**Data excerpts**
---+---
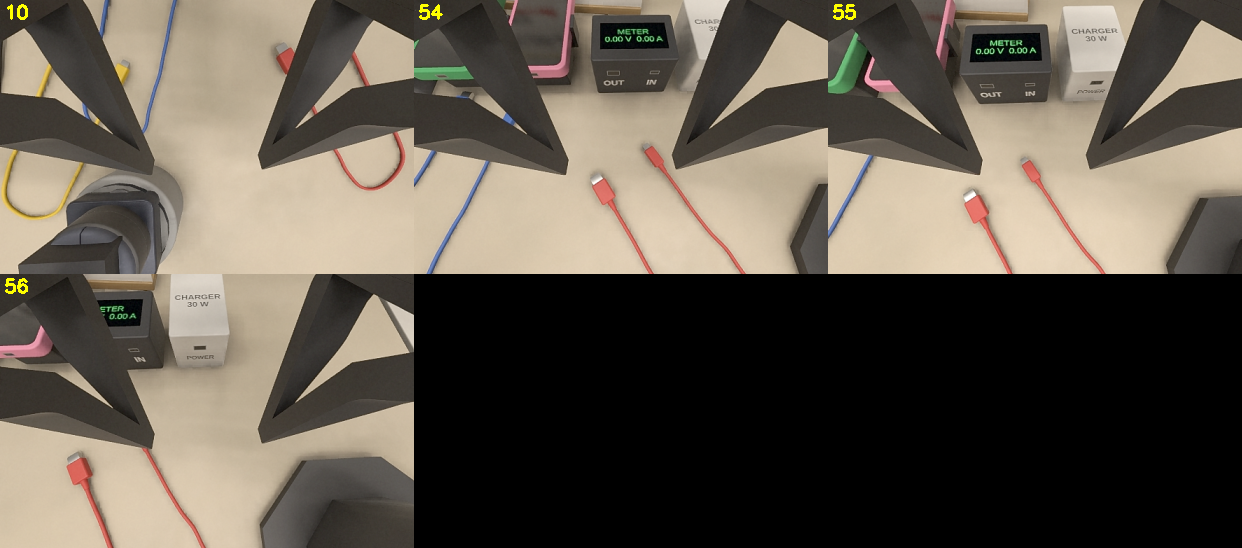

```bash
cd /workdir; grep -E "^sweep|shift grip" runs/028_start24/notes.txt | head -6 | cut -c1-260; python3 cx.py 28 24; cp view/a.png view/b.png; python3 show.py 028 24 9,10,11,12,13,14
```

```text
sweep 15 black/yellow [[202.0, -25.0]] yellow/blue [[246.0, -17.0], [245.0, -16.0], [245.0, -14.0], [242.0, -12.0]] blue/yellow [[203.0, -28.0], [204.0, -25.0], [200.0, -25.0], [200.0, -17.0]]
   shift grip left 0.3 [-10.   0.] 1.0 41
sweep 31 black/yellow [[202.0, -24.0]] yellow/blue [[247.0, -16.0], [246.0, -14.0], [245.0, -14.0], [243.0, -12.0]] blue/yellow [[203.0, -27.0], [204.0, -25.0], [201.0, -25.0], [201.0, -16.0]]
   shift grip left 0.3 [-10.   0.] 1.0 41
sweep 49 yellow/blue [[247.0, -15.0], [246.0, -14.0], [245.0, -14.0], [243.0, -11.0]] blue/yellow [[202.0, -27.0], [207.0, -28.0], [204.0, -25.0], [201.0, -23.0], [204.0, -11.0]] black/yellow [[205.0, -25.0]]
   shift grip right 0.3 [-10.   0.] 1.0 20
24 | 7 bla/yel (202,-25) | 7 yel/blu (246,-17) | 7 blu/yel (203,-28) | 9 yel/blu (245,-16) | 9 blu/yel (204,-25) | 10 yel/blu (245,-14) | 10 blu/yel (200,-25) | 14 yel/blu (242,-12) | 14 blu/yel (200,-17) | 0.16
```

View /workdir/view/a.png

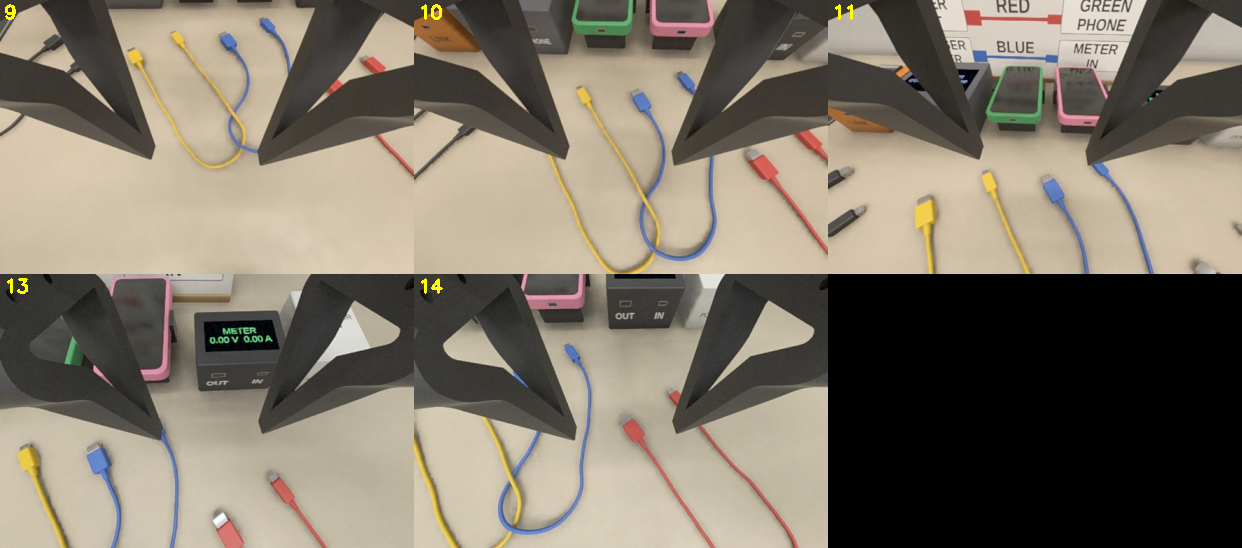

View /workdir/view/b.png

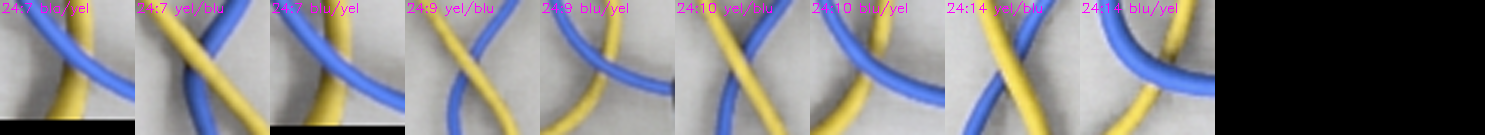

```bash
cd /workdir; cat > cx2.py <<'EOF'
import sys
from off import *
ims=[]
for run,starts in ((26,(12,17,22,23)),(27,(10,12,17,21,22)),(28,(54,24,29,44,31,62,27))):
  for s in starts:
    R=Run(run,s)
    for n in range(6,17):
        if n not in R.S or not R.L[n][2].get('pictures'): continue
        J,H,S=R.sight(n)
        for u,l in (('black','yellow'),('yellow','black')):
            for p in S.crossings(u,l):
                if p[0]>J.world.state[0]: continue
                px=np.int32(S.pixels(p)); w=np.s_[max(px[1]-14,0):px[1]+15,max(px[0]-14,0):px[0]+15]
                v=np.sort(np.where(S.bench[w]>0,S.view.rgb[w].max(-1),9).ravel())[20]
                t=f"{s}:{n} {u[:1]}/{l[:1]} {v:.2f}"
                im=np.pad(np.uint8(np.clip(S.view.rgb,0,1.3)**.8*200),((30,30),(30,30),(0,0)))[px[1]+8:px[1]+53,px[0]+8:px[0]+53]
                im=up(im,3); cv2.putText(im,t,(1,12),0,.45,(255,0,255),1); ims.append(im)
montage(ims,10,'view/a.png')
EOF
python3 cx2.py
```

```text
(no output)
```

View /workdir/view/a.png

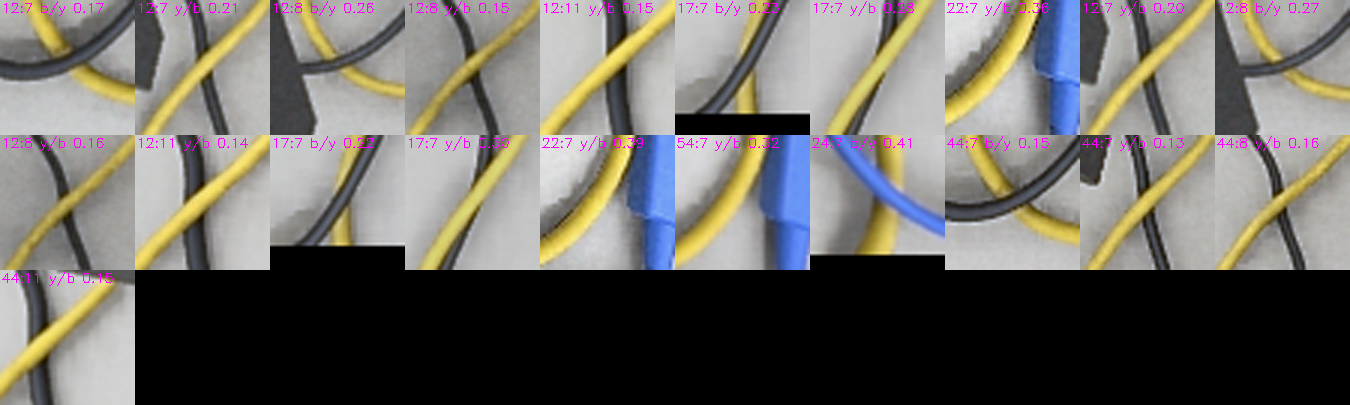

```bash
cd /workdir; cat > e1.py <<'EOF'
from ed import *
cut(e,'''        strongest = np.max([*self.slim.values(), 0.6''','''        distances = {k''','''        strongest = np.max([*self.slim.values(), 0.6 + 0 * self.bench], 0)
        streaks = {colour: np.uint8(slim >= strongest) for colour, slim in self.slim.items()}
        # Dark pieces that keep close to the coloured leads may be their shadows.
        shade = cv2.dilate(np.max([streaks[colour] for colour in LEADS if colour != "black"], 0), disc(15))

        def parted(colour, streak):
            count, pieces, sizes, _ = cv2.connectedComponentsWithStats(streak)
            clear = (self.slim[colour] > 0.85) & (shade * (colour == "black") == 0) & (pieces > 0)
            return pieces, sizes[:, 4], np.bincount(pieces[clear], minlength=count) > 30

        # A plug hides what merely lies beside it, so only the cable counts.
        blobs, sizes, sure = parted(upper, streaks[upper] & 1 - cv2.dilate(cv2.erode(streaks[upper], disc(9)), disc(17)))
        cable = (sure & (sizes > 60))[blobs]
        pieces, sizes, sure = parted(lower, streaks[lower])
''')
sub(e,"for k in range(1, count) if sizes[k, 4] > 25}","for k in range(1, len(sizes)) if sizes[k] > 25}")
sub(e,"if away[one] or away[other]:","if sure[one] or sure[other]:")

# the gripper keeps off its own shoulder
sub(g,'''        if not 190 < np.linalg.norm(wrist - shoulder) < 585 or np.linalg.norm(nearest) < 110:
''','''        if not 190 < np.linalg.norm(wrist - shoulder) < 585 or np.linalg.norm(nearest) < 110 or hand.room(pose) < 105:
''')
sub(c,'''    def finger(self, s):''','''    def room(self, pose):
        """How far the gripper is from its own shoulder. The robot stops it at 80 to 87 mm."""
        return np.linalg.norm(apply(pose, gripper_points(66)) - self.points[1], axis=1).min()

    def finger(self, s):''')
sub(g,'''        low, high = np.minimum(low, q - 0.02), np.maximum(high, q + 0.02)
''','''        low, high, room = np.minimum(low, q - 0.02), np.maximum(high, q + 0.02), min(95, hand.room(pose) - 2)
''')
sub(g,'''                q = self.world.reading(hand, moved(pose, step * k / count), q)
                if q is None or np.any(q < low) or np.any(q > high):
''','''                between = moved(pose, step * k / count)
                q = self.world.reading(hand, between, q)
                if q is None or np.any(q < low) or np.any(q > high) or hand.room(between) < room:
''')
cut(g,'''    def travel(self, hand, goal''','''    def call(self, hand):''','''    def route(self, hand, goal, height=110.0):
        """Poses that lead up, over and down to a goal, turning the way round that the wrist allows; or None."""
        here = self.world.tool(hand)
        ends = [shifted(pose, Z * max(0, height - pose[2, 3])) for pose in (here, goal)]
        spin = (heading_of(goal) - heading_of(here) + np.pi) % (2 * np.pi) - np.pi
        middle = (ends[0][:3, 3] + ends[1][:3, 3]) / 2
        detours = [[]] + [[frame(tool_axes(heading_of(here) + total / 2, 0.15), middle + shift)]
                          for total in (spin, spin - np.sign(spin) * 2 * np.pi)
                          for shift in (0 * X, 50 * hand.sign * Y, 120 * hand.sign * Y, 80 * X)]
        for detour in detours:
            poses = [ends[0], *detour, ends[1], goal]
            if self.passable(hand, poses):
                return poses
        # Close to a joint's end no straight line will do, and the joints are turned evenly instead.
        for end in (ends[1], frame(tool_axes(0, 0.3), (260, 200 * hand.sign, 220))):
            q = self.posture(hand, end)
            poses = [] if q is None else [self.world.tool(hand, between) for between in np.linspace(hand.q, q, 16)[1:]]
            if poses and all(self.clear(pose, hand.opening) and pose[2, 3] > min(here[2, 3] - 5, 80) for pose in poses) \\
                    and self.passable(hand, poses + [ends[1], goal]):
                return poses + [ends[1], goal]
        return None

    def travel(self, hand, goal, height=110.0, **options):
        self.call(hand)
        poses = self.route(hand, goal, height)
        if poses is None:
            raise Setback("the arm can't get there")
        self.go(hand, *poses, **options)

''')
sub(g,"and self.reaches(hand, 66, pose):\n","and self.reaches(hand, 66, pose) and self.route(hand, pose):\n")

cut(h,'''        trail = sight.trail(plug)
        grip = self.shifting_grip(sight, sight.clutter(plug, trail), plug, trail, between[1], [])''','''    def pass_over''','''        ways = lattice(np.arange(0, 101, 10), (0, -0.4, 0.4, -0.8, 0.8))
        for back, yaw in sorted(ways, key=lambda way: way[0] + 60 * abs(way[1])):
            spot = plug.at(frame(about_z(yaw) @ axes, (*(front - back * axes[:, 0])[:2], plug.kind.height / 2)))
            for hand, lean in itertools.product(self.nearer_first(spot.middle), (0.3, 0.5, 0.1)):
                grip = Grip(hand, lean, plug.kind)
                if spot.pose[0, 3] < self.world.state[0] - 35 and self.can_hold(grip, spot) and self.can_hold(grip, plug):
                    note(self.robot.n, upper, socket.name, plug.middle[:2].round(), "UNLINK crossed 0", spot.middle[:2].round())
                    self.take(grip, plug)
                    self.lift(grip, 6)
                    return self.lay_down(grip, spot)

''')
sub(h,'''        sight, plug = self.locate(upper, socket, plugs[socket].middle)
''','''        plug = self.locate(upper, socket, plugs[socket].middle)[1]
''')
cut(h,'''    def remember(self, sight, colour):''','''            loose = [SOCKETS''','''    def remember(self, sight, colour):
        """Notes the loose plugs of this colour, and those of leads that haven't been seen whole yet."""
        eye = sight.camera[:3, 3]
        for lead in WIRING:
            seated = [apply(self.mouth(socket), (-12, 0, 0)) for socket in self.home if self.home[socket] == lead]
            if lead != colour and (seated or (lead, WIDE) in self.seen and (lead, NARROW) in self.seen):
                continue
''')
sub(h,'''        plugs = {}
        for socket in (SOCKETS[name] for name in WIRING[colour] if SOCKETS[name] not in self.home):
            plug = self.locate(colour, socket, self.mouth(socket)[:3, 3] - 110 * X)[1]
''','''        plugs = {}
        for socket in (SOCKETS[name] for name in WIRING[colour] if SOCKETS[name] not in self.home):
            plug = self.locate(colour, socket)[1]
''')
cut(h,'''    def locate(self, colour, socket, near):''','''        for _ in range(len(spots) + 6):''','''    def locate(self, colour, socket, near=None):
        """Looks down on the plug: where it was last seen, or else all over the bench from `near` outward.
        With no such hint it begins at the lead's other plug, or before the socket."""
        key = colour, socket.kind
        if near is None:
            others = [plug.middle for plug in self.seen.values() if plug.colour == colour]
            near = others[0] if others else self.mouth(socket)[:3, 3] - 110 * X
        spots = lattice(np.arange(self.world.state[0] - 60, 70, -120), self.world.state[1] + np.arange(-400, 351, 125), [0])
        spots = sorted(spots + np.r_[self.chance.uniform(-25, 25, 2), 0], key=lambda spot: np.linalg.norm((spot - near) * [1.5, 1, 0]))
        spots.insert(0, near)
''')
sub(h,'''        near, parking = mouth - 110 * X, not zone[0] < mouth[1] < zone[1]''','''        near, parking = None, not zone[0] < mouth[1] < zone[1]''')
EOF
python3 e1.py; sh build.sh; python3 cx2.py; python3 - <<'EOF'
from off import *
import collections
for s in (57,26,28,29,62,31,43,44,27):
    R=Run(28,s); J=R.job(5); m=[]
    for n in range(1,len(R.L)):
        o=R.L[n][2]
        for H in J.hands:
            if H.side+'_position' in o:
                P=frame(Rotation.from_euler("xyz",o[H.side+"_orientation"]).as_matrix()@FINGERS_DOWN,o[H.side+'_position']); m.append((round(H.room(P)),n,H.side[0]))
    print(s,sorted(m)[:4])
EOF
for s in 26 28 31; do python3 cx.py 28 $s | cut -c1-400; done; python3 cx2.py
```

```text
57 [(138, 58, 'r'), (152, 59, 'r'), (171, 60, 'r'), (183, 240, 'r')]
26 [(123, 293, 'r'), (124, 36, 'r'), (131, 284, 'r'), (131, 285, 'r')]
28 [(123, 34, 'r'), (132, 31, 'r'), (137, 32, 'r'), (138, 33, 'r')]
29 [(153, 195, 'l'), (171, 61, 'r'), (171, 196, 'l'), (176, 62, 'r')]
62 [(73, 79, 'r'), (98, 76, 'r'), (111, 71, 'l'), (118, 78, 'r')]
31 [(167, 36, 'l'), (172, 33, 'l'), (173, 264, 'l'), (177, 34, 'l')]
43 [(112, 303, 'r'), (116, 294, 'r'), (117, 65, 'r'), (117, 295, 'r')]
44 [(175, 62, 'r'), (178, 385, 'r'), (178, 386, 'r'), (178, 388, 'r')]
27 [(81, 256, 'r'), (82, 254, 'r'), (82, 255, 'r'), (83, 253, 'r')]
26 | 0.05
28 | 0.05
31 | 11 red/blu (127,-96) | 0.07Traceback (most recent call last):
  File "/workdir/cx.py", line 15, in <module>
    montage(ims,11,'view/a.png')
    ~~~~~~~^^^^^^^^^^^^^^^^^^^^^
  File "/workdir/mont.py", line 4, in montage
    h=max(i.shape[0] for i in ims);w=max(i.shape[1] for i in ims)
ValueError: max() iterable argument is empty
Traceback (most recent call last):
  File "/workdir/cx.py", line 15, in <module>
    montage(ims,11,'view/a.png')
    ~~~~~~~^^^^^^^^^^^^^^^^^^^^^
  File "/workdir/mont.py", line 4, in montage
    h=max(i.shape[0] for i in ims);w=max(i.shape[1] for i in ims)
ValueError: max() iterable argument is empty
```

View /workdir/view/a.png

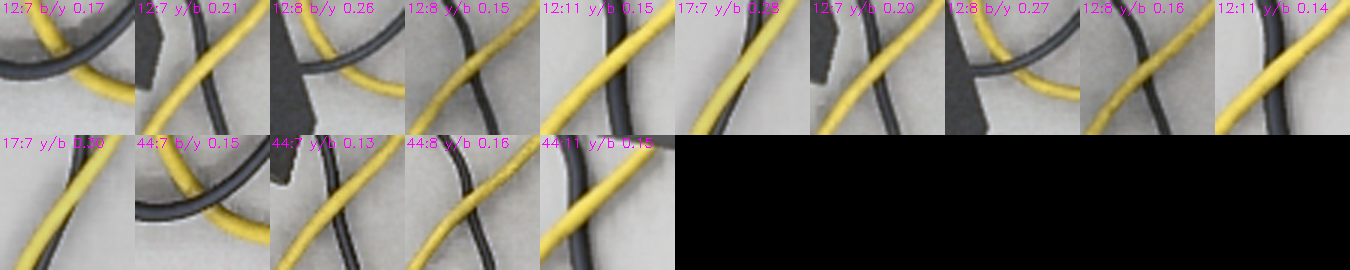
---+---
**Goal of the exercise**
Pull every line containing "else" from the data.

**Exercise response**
            poses = [] if q is None else [self.world.tool(hand, between) for between in np.linspace(hand.q, q, 16)[1:]]
        """Looks down on the plug: where it was last seen, or else all over the bench from `near` outward.
            near = others[0] if others else self.mouth(socket)[:3, 3] - 110 * X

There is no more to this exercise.